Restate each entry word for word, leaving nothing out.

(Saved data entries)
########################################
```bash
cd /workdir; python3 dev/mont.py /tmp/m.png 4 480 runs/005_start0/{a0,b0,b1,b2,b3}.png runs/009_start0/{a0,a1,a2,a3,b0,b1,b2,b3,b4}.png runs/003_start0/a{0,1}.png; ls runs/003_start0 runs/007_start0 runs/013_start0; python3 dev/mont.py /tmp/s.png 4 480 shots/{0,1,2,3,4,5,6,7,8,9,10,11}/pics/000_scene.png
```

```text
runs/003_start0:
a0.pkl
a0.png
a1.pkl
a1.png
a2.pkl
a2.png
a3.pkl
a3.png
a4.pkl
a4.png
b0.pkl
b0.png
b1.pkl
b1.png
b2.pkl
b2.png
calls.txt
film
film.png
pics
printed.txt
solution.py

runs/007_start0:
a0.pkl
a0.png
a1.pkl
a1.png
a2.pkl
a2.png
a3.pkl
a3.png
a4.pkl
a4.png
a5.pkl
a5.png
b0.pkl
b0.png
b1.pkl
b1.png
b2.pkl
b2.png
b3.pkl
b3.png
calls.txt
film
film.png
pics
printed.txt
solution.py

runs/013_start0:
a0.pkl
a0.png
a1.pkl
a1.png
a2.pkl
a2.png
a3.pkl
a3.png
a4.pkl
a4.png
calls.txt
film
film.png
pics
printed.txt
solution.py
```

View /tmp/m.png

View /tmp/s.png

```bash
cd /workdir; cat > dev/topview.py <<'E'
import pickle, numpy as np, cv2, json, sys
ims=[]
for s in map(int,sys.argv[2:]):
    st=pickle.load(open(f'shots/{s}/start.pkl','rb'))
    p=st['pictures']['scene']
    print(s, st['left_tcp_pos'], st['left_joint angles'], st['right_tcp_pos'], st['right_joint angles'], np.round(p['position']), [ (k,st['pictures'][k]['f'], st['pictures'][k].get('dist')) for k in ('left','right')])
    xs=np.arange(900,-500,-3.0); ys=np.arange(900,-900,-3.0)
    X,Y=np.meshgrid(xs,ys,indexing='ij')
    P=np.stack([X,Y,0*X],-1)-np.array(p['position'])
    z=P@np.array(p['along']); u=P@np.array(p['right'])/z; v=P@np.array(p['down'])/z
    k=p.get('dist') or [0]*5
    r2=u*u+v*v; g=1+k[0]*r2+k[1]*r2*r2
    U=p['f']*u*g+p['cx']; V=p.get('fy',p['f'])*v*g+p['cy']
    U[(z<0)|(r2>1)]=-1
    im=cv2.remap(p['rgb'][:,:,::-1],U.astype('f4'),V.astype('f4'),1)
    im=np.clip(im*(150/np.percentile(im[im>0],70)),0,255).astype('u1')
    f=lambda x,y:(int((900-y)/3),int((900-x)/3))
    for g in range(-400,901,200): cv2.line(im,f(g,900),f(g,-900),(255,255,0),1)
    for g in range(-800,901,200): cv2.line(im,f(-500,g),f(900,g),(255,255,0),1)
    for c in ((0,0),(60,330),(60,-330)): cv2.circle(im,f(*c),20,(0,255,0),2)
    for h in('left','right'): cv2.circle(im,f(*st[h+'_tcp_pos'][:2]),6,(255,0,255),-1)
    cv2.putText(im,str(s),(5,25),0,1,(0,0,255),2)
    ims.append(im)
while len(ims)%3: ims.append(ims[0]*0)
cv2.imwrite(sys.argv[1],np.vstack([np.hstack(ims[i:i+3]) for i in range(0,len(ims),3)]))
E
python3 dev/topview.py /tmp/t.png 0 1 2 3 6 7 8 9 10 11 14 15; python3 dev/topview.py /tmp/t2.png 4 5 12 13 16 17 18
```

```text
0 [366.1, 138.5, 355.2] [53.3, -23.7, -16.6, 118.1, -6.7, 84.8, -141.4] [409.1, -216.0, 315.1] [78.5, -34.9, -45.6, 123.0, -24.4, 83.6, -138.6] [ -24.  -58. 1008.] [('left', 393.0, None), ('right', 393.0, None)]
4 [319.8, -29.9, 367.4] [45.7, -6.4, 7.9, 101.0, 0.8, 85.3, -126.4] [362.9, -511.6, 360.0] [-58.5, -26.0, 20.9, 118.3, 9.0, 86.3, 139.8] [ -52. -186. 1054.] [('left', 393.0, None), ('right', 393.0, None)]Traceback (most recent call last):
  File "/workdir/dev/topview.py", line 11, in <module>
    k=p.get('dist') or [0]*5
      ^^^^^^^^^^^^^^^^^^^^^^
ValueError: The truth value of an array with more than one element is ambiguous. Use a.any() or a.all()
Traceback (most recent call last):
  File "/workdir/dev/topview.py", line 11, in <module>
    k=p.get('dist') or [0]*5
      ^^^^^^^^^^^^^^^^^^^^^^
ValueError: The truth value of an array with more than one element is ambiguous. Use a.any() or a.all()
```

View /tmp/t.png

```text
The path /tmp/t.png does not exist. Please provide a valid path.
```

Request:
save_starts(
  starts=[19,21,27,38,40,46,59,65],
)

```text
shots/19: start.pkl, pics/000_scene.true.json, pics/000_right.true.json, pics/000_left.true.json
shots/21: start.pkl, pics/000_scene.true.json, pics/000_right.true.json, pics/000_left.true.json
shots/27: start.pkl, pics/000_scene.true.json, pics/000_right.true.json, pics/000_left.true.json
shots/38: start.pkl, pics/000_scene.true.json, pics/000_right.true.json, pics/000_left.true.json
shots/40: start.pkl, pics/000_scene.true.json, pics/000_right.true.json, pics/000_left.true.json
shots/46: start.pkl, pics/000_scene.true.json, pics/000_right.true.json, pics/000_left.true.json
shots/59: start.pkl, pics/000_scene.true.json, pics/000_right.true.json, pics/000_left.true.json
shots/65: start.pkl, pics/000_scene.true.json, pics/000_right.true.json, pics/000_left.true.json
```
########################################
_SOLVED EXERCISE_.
```bash
cd /workdir; python3 dev/mont.py /tmp/m.png 4 480 runs/005_start0/{a0,b0,b1,b2,b3}.png runs/009_start0/{a0,a1,a2,a3,b0,b1,b2,b3,b4}.png runs/003_start0/a{0,1}.png; ls runs/003_start0 runs/007_start0 runs/013_start0; python3 dev/mont.py /tmp/s.png 4 480 shots/{0,1,2,3,4,5,6,7,8,9,10,11}/pics/000_scene.png
```

```text
runs/003_start0:
a0.pkl
a0.png
a1.pkl
a1.png
a2.pkl
a2.png
a3.pkl
a3.png
a4.pkl
a4.png
b0.pkl
b0.png
b1.pkl
b1.png
b2.pkl
b2.png
calls.txt
film
film.png
pics
printed.txt
solution.py

runs/007_start0:
a0.pkl
a0.png
a1.pkl
a1.png
a2.pkl
a2.png
a3.pkl
a3.png
a4.pkl
a4.png
a5.pkl
a5.png
b0.pkl
b0.png
b1.pkl
b1.png
b2.pkl
b2.png
b3.pkl
b3.png
calls.txt
film
film.png
pics
printed.txt
solution.py

runs/013_start0:
a0.pkl
a0.png
a1.pkl
a1.png
a2.pkl
a2.png
a3.pkl
a3.png
a4.pkl
a4.png
calls.txt
film
film.png
pics
printed.txt
solution.py
```

View /tmp/m.png

View /tmp/s.png

```bash
cd /workdir; cat > dev/topview.py <<'E'
import pickle, numpy as np, cv2, json, sys
ims=[]
for s in map(int,sys.argv[2:]):
    st=pickle.load(open(f'shots/{s}/start.pkl','rb'))
    p=st['pictures']['scene']
    print(s, st['left_tcp_pos'], st['left_joint angles'], st['right_tcp_pos'], st['right_joint angles'], np.round(p['position']), [ (k,st['pictures'][k]['f'], st['pictures'][k].get('dist')) for k in ('left','right')])
    xs=np.arange(900,-500,-3.0); ys=np.arange(900,-900,-3.0)
    X,Y=np.meshgrid(xs,ys,indexing='ij')
    P=np.stack([X,Y,0*X],-1)-np.array(p['position'])
    z=P@np.array(p['along']); u=P@np.array(p['right'])/z; v=P@np.array(p['down'])/z
    k=p.get('dist') or [0]*5
    r2=u*u+v*v; g=1+k[0]*r2+k[1]*r2*r2
    U=p['f']*u*g+p['cx']; V=p.get('fy',p['f'])*v*g+p['cy']
    U[(z<0)|(r2>1)]=-1
    im=cv2.remap(p['rgb'][:,:,::-1],U.astype('f4'),V.astype('f4'),1)
    im=np.clip(im*(150/np.percentile(im[im>0],70)),0,255).astype('u1')
    f=lambda x,y:(int((900-y)/3),int((900-x)/3))
    for g in range(-400,901,200): cv2.line(im,f(g,900),f(g,-900),(255,255,0),1)
    for g in range(-800,901,200): cv2.line(im,f(-500,g),f(900,g),(255,255,0),1)
    for c in ((0,0),(60,330),(60,-330)): cv2.circle(im,f(*c),20,(0,255,0),2)
    for h in('left','right'): cv2.circle(im,f(*st[h+'_tcp_pos'][:2]),6,(255,0,255),-1)
    cv2.putText(im,str(s),(5,25),0,1,(0,0,255),2)
    ims.append(im)
while len(ims)%3: ims.append(ims[0]*0)
cv2.imwrite(sys.argv[1],np.vstack([np.hstack(ims[i:i+3]) for i in range(0,len(ims),3)]))
E
python3 dev/topview.py /tmp/t.png 0 1 2 3 6 7 8 9 10 11 14 15; python3 dev/topview.py /tmp/t2.png 4 5 12 13 16 17 18
```

```text
0 [366.1, 138.5, 355.2] [53.3, -23.7, -16.6, 118.1, -6.7, 84.8, -141.4] [409.1, -216.0, 315.1] [78.5, -34.9, -45.6, 123.0, -24.4, 83.6, -138.6] [ -24.  -58. 1008.] [('left', 393.0, None), ('right', 393.0, None)]
4 [319.8, -29.9, 367.4] [45.7, -6.4, 7.9, 101.0, 0.8, 85.3, -126.4] [362.9, -511.6, 360.0] [-58.5, -26.0, 20.9, 118.3, 9.0, 86.3, 139.8] [ -52. -186. 1054.] [('left', 393.0, None), ('right', 393.0, None)]Traceback (most recent call last):
  File "/workdir/dev/topview.py", line 11, in <module>
    k=p.get('dist') or [0]*5
      ^^^^^^^^^^^^^^^^^^^^^^
ValueError: The truth value of an array with more than one element is ambiguous. Use a.any() or a.all()
Traceback (most recent call last):
  File "/workdir/dev/topview.py", line 11, in <module>
    k=p.get('dist') or [0]*5
      ^^^^^^^^^^^^^^^^^^^^^^
ValueError: The truth value of an array with more than one element is ambiguous. Use a.any() or a.all()
```

View /tmp/t.png

```text
The path /tmp/t.png does not exist. Please provide a valid path.
```

Request:
save_starts(
  starts=[19,21,27,38,40,46,59,65],
)

```text
shots/19: start.pkl, pics/000_scene.true.json, pics/000_right.true.json, pics/000_left.true.json
shots/21: start.pkl, pics/000_scene.true.json, pics/000_right.true.json, pics/000_left.true.json
shots/27: start.pkl, pics/000_scene.true.json, pics/000_right.true.json, pics/000_left.true.json
shots/38: start.pkl, pics/000_scene.true.json, pics/000_right.true.json, pics/000_left.true.json
shots/40: start.pkl, pics/000_scene.true.json, pics/000_right.true.json, pics/000_left.true.json
shots/46: start.pkl, pics/000_scene.true.json, pics/000_right.true.json, pics/000_left.true.json
shots/59: start.pkl, pics/000_scene.true.json, pics/000_right.true.json, pics/000_left.true.json
shots/65: start.pkl, pics/000_scene.true.json, pics/000_right.true.json, pics/000_left.true.json
```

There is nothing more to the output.